Ian McGugan has a good review of Bill Cohan’s huge new book on Goldman Sachs which includes an intriguing quote about how Bob Rubin “encouraged a culture of undisciplined risk taking” — something which goes directly against the reputation he’s spent many years cultivating. It comes from Chapter 15, which starts in the dangerous year of 1994 and which is full of juicy gossip about the very human frailties of the people running Goldman.
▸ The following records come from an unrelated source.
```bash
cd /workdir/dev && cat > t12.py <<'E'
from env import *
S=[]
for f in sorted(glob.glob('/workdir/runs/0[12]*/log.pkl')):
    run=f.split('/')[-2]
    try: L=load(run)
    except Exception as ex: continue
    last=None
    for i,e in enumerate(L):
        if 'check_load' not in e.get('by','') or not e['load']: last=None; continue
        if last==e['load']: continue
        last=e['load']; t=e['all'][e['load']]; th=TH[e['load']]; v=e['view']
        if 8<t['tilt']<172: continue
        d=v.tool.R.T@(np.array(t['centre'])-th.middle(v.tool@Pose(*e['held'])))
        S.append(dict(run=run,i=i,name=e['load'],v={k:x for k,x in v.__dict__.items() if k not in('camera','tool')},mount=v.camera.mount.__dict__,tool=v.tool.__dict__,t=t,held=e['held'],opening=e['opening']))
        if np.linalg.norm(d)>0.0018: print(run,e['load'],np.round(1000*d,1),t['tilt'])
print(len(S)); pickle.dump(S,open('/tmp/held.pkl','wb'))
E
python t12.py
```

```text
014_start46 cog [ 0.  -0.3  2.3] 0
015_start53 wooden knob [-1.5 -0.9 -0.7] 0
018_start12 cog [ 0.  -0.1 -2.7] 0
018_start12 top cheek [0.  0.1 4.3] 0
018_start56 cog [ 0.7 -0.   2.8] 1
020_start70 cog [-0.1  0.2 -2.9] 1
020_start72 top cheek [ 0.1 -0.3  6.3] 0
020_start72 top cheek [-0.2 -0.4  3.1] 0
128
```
Here’s more of it:

“For a long time he just sort of sat in his office,” one partner said of Corzine. “He would sit in his office breaking out in tears at various times while the firm was losing all this money.”…

As the losses in 1994 mounted, many partners became increasingly nervous that the firm was at risk… Some forty partners left Goldman at the end of 1994, the first time anything like that many partners had voted with their feet. “People resigned out of fear,” one partner said. “That should tell you something.”… Howard Silverstein, the partner in charge of Goldman’s Financial Institutions Group, left. “He was perceived as being an expert,” one partner on the Management Committee said. “And all he did was just do a simple calculation if this continues. You know: wiped out.”…

Paulson cut people, travel expenses, allowances for overseas living, and many of Goldman’s vaunted perks. He even cut back on the use of a corporate jet and recalled grueling overseas trips flying around Europe and Asia on commercial flights…

Goldman’s problems at that time weren’t only ones of cost and bad bets. A culture of undisciplined risk taking had built up over many years. “A lot of these practices were set up when [Rubin] was there,” one top partner said. “Okay? The lack of a risk committee, trusting individual partners, model-based analytics — that by God you can be smart and figure it all out — and letting traders become too important and being afraid to confront them if they’ve been big moneymakers. All that sort of stuff built up.” …

Aside from why Friedman had seemingly botched his departure, the other lingering question that remained among many of the Goldman partners was how Corzine could have emerged as the firm’s leader when he was leading the very division — fixed- income — that had lost hundreds of millions of dollars in 1994…

Goldman had selected as its new leader the very person who had just presided over a complete meltdown in Goldman’s fixed- income business and who, as a result, never fully had the trust and faith of the firm’s investment bankers. “That is one good question,” one Goldman trading partner said. “At a normal place, it would be discordant. You couldn’t imagine it. And I guess at this place, somehow you could.”

This, remember, is the world’s best investment bank. It’s worth bearing in mind when you see those eight-figure salaries and wonder whether they’re earned. And when you hear politicians bellyaching about the importance of keeping US banks “competitive” on the international stage. If this is competitive, it might well be best to just drop out of the competition all together.